Tra le grandi pittrici che la storia dell’arte annoveri, non si può non trattare Artemisia Gentileschi, valentissima artista e donna di enorme coraggio e modernità. Nata a Roma l'8 luglio 1593, figlia del caravaggista Orazio, si forma nella bottega paterna, mostrando valentia e talento sin da piccola. Perde la madre in tenera età e questo la porta a vivere costantemente con la figura paterna. Forse, proprio in questo periodo nasce l’amore per l’arte pittorica.

 

Giovanissima, Artemisia vive un episodio doloroso per una donna, che le cambierà la vita, ma che le darà modo di lottare per se stessa contro il torto subito e riscattare la sua immagine di persona indipendente e forte che si ribella al sopruso maschile e ad una società retrograda e sessista.
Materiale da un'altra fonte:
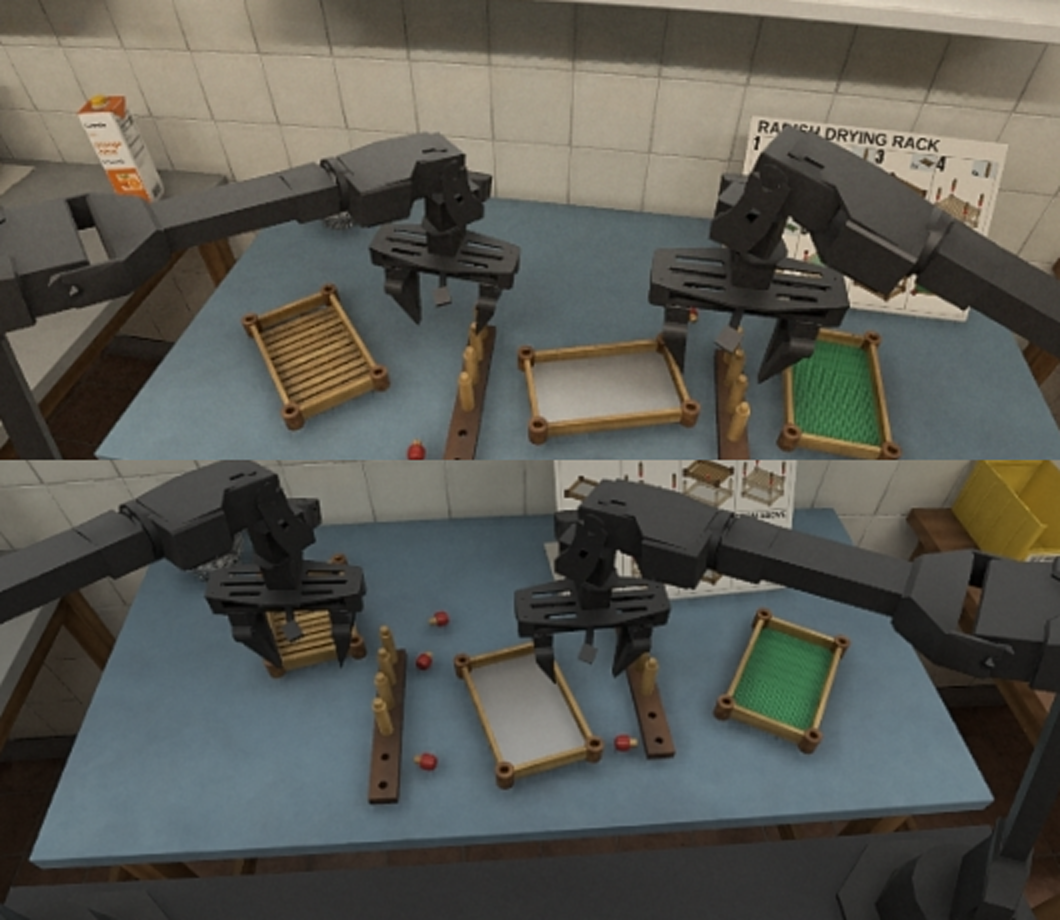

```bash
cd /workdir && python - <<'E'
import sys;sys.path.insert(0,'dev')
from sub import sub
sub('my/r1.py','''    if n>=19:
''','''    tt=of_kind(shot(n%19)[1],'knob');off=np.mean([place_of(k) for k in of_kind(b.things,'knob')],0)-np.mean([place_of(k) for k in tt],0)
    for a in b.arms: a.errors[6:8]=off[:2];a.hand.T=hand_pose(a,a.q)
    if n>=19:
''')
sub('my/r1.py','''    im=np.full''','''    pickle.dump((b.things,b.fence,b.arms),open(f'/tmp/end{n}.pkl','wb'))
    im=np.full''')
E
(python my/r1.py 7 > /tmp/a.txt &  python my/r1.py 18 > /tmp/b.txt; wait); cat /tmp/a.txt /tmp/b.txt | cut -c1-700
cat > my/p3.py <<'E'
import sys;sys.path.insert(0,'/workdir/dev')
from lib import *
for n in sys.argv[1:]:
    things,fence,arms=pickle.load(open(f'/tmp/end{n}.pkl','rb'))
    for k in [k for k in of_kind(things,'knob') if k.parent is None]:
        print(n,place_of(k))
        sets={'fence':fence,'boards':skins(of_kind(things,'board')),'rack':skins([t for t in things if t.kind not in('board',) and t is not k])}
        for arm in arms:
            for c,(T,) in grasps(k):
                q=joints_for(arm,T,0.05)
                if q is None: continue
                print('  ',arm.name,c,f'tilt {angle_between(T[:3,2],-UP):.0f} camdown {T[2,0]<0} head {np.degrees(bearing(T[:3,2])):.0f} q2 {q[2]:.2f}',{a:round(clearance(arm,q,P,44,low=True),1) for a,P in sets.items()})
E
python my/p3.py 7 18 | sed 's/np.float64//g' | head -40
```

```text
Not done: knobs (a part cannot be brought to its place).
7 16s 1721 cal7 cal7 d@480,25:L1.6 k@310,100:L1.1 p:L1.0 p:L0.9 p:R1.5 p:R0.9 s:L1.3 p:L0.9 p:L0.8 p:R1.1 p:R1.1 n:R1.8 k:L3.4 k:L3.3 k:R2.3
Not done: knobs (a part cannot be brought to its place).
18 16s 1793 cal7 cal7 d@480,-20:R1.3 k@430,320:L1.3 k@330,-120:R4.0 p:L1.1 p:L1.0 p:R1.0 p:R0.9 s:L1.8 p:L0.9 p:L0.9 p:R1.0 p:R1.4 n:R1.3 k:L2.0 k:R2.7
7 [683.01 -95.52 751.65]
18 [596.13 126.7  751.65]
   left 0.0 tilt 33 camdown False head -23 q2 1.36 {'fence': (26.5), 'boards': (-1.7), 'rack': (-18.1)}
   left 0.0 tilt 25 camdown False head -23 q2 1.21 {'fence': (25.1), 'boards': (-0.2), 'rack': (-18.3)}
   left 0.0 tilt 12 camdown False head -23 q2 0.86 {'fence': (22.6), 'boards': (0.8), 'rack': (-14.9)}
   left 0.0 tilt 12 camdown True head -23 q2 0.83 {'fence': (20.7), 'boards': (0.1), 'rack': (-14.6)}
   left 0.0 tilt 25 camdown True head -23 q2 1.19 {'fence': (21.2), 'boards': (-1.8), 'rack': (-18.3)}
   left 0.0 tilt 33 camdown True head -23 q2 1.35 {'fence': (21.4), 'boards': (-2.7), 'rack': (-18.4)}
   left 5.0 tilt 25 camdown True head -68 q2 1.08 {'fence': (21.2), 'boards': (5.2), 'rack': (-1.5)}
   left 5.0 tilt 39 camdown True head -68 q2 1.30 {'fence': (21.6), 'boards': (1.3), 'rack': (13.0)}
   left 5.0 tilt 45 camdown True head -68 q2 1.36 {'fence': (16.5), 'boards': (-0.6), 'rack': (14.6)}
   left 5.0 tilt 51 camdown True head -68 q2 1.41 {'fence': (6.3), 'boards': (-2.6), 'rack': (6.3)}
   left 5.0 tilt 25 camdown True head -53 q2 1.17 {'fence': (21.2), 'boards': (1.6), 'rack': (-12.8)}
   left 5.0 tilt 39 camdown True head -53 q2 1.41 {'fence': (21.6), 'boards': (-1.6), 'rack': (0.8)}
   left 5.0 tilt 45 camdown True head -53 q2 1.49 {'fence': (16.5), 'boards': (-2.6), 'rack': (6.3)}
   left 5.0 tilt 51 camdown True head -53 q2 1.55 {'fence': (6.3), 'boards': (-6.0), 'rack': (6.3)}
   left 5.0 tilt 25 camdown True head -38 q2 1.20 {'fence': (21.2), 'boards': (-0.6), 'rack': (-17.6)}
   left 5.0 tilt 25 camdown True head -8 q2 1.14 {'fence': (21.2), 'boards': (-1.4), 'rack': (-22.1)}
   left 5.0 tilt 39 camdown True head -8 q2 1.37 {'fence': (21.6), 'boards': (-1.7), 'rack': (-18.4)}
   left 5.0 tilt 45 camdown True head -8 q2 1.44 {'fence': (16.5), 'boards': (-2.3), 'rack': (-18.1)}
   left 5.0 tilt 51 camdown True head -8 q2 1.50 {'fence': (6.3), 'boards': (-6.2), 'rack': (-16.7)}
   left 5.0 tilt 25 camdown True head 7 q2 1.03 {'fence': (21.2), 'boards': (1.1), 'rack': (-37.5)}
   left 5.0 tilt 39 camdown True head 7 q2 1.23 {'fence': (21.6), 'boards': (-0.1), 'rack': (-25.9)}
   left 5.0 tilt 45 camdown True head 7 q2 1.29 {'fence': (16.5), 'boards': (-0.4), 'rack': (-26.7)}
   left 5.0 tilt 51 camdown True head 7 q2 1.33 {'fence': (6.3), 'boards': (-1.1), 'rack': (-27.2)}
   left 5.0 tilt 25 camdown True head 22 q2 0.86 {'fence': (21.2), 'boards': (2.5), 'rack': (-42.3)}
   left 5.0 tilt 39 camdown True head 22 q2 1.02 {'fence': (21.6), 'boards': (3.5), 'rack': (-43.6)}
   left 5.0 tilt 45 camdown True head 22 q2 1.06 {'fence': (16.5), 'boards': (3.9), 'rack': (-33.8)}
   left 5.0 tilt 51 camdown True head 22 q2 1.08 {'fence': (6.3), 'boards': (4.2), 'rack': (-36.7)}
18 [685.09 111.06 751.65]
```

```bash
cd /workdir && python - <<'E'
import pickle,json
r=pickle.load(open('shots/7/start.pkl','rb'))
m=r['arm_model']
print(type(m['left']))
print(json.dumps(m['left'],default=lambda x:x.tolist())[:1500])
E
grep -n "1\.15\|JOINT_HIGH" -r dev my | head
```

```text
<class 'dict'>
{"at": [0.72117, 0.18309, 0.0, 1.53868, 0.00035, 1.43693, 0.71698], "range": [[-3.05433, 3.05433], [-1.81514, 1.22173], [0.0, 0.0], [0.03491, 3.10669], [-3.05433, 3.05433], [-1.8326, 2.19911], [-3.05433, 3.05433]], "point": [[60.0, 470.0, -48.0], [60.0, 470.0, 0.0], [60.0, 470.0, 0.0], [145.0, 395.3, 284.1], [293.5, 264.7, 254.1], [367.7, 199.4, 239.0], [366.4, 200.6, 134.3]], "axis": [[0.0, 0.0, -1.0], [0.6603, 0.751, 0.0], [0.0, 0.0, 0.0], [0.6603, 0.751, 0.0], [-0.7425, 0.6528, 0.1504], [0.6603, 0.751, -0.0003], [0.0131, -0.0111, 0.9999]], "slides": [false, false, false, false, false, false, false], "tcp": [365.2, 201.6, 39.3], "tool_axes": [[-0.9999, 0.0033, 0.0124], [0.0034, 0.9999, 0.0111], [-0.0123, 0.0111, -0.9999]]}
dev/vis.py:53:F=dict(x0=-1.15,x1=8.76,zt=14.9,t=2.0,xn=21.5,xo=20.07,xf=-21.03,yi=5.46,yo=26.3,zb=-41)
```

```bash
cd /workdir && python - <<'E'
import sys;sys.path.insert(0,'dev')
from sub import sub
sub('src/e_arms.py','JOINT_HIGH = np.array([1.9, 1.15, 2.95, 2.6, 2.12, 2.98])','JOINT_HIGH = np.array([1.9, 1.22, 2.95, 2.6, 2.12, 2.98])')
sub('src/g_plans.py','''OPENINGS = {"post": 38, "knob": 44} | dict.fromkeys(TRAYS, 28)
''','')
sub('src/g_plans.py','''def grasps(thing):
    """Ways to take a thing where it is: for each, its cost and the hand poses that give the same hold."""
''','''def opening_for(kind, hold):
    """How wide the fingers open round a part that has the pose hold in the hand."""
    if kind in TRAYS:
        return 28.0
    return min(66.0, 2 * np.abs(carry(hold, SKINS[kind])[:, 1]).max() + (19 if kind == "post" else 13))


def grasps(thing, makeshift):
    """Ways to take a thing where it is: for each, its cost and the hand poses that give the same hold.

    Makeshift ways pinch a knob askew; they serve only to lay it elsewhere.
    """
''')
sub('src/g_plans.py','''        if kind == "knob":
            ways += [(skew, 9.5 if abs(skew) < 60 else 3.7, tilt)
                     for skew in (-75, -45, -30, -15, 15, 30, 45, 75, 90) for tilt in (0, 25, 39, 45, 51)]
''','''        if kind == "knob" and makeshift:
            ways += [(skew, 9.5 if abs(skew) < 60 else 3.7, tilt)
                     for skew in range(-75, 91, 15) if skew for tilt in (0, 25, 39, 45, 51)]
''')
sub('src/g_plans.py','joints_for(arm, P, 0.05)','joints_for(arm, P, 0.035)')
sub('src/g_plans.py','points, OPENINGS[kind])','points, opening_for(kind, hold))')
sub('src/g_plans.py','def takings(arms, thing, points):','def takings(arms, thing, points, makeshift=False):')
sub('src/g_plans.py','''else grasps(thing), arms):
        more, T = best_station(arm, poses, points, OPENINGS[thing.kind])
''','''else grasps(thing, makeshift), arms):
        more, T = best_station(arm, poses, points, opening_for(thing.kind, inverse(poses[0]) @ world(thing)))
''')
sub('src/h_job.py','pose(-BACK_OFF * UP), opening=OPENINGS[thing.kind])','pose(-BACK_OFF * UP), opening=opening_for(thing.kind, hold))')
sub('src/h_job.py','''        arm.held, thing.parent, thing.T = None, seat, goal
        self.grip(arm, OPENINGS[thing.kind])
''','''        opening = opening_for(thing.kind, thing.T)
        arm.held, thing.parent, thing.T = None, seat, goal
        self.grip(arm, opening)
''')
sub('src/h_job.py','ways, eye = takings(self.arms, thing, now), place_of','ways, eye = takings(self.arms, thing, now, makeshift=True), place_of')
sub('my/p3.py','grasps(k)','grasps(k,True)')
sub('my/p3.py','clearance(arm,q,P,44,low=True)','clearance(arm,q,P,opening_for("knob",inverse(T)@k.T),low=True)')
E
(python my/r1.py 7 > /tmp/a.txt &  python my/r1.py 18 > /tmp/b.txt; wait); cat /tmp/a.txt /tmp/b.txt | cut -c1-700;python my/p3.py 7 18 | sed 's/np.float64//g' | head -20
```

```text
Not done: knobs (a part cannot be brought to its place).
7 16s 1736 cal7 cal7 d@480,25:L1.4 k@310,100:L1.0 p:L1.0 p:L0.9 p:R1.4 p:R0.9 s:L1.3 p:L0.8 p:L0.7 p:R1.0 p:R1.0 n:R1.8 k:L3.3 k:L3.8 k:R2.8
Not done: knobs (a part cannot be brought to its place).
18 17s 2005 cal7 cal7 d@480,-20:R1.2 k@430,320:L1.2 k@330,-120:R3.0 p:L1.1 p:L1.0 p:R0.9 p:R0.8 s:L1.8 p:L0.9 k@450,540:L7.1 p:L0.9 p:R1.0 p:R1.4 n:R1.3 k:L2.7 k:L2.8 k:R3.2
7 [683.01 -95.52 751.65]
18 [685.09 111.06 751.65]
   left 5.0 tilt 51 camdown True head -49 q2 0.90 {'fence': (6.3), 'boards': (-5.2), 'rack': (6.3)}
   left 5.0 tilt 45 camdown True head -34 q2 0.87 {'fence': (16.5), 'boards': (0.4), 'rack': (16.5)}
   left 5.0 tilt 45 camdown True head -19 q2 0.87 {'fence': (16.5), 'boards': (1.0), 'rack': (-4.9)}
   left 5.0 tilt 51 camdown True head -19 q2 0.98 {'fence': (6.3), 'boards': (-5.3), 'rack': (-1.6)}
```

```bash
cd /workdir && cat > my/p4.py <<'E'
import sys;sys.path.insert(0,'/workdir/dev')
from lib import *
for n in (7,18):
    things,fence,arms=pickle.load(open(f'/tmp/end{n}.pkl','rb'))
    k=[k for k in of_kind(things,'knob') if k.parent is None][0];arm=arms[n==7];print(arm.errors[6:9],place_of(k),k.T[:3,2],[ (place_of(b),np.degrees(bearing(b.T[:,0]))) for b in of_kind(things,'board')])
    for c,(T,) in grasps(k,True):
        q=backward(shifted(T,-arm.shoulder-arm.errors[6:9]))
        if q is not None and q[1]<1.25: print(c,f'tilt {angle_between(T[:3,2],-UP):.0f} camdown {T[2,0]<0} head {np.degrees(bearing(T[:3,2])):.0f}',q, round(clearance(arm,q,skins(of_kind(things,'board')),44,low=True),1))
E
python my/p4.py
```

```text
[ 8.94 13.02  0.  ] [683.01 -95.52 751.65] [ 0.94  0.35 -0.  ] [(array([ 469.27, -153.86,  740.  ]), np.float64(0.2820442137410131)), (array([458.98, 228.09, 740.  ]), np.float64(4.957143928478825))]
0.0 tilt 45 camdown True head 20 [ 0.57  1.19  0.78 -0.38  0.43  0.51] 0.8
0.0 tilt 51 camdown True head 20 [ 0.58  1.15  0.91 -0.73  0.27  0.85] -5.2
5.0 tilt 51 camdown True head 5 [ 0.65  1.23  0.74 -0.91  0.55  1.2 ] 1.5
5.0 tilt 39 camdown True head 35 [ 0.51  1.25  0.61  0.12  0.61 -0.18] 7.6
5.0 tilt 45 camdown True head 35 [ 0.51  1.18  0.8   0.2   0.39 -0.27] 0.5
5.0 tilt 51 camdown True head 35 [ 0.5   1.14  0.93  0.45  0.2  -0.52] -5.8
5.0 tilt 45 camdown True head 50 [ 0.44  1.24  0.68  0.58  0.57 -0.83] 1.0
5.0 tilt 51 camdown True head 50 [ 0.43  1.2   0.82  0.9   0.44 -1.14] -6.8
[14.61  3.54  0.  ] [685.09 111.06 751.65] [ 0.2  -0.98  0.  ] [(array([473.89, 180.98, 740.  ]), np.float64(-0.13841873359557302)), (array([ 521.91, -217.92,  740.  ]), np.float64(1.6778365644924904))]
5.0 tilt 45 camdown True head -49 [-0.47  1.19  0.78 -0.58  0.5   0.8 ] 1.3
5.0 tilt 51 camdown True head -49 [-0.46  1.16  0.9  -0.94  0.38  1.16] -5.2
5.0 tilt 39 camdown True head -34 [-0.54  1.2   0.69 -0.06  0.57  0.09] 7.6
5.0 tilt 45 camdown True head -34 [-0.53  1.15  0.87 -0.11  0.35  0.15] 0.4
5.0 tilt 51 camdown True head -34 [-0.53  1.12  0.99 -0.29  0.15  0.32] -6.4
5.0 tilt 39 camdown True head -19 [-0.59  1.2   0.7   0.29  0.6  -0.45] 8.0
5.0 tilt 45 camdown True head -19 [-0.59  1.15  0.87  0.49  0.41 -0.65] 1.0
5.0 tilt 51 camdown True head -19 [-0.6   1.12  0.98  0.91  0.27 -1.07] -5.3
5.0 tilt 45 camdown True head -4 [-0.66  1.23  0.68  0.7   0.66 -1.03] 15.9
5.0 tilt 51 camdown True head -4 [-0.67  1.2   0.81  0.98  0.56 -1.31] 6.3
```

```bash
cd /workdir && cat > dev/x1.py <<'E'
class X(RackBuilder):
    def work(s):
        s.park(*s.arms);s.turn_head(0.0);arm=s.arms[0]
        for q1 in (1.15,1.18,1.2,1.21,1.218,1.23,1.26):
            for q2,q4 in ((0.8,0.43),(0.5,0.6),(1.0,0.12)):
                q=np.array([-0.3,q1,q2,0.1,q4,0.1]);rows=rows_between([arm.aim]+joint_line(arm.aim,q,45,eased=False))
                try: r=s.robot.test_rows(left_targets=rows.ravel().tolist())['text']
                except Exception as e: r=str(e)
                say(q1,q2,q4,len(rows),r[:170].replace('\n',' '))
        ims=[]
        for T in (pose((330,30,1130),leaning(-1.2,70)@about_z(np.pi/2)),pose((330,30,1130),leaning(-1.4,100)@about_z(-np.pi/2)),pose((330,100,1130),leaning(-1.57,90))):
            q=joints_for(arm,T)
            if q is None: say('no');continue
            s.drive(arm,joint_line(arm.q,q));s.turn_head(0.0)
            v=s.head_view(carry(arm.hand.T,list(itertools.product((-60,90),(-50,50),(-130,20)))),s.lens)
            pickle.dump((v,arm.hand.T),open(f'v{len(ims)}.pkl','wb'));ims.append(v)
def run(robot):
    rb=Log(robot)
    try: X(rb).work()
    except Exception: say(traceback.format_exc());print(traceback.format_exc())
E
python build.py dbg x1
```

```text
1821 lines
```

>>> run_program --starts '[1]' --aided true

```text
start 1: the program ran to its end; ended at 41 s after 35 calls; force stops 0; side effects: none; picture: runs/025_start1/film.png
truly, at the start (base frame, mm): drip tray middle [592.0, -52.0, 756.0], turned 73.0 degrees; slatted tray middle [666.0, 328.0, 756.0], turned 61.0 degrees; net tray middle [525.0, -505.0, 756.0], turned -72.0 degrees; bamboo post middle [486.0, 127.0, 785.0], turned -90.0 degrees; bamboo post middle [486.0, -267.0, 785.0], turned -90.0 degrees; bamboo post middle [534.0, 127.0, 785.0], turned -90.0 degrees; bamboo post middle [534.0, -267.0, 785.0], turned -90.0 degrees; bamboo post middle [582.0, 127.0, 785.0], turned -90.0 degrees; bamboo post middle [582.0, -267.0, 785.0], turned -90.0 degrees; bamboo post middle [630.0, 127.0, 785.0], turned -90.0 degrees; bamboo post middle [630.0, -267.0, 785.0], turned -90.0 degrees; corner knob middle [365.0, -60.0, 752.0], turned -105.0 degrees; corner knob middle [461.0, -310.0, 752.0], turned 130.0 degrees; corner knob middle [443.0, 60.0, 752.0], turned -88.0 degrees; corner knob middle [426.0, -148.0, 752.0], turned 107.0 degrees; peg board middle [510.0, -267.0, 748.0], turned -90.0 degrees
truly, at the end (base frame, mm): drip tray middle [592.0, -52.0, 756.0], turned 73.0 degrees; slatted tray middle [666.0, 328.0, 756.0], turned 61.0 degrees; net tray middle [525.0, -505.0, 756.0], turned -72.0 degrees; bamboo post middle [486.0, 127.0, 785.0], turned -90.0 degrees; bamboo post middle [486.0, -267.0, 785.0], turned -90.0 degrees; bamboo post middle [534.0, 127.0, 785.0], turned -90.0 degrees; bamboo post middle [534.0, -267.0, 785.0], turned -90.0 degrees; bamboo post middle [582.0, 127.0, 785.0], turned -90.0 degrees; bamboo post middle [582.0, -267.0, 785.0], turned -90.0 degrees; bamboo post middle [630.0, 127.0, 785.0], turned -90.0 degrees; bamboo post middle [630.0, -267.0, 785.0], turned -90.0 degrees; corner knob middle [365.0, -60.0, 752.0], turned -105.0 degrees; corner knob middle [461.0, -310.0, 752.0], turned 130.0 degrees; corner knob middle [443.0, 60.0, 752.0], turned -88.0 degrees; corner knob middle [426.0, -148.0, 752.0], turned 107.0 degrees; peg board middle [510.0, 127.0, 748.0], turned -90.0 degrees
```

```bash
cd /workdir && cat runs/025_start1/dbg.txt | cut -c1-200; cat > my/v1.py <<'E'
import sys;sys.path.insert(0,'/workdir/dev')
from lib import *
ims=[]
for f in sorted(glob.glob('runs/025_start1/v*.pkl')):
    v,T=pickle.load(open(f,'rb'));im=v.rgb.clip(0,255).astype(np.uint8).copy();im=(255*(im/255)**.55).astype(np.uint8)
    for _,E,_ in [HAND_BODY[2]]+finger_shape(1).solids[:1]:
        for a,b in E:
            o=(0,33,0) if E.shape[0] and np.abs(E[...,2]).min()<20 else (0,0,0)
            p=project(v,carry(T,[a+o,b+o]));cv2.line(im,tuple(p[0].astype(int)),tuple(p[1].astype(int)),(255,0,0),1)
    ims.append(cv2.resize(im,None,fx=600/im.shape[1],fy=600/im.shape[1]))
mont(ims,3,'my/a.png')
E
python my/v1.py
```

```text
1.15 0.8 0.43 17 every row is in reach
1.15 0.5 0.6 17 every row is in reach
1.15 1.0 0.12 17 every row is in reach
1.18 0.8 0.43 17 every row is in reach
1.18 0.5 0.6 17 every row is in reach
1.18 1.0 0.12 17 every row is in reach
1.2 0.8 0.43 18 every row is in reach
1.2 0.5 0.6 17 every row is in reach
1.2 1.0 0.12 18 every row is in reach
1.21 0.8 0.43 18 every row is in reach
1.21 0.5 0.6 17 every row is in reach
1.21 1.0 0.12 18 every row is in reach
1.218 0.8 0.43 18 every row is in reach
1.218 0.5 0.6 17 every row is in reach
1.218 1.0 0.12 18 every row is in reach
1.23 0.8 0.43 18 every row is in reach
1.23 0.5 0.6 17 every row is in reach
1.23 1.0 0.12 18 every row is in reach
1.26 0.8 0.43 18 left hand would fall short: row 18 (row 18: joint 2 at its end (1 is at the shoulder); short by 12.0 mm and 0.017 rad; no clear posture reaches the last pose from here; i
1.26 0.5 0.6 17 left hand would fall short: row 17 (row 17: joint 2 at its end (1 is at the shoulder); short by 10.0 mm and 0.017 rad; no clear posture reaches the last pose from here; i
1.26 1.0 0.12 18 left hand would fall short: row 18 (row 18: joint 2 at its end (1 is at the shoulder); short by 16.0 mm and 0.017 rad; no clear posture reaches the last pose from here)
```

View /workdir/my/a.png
A soli 18 anni, viene insidiata dal pittore Agostino Tassi, uomo di dubbia moralità, presso il cui studio la giovane stava perfezionando la sua formazione. Questi la stuprò e rifiutò il matrimonio riparatore. Così Artemisia lo denunciò alle autorità. Iniziò un lungo e estenuante processo che vide la giovane sottoposta alla situazioni più umilianti, come visite ginecologiche pubbliche e la famigerata “tortura della sibilla”, che consisteva nello stritolamento delle dita fino ad ottenere la confessione da chi la subiva. La vicenda si concluse con l’accertamento della violenza e la condanna del Tassi, che però non scontò nemmeno un giorno della pena inflitta. Poco dopo il processo, Artemisia contrasse matrimonio con un pittore di nome Pierantonio Stiattesi, nella Chiesa di Santo Spirito in Sassia, attigua alla Basilica di San Pietro e si trasferì a Firenze. Qui iniziò una nuova fase della sua vita e della sua carriera che la pose dinnanzi a scelte difficili: la famiglia o la pittura? Scelse ciò che amava da sempre e per la quale oggi è nota: i suoi dipinto meravigliosi e ricchi di enfasi. Di matrice caravaggista, l’artista coglie appieno il pathos estremo delle figure che rende vive sulla tela, soprattutto quelle di matrice femminile. Le sue donne (sante, eroine bibliche, personaggi storici) sono figure energiche, decise e spesso anche sofferenti. Il suo forte realismo e la verve rappresentativa hanno fatto spesso pensare alla sua vita di donna, dolorosa e difficile.  

 

 

Esempio ne sono la Giuditta che decapita Oloferne presso gli Uffizi, Susanna e i vecchioni presso la Collezione Graf von Schönborn a Pommersfelden, in Germania, Giaele e Sisara, presso il Museo di Belle Arti di Budapest. Ma le sue opere riescono anche a raccontare la dolcezza femminile, la delicatezza. Un esempio romano è di certo la splendida Madonna col Bambino presso la Galleria Spada, opera datata tra il 1610 ed il 1611. La pittrice raffigura una scena dolcissima ed estremamente realistica, così come nello stile del maestro Merisi, in un momento intimo e familiare. Maria, assisa su di una seggiola, tiene in braccio il Bambino che accarezza teneramente il volto materno. L’atmosfera è quella da “sacra conversazione”, silenziosa, introspettiva e spirituale al tempo stesso, ma tanto familiare. Sempre all’interno della Galleria Spada è conservata una Santa Cecilia nell’atto di suonare il liuto. Ella è raffigurata con grande naturalismo, sia nelle fattezze che nell’azione del suonare, ma il tutto è reso spirituale dallo sguardo orante della santa verso l’alto, in Gloria di Dio, come in una sorta di estasi mistica. Nei quadri di Artemisa, è custodita, dunque, non solo l’immagine sancita nella sua peculiarità, ma anche la donna e l’artista con la sua esperienza di vita , la sua grande sensibilità e la forza estrema che l’anno da sempre contraddistinta.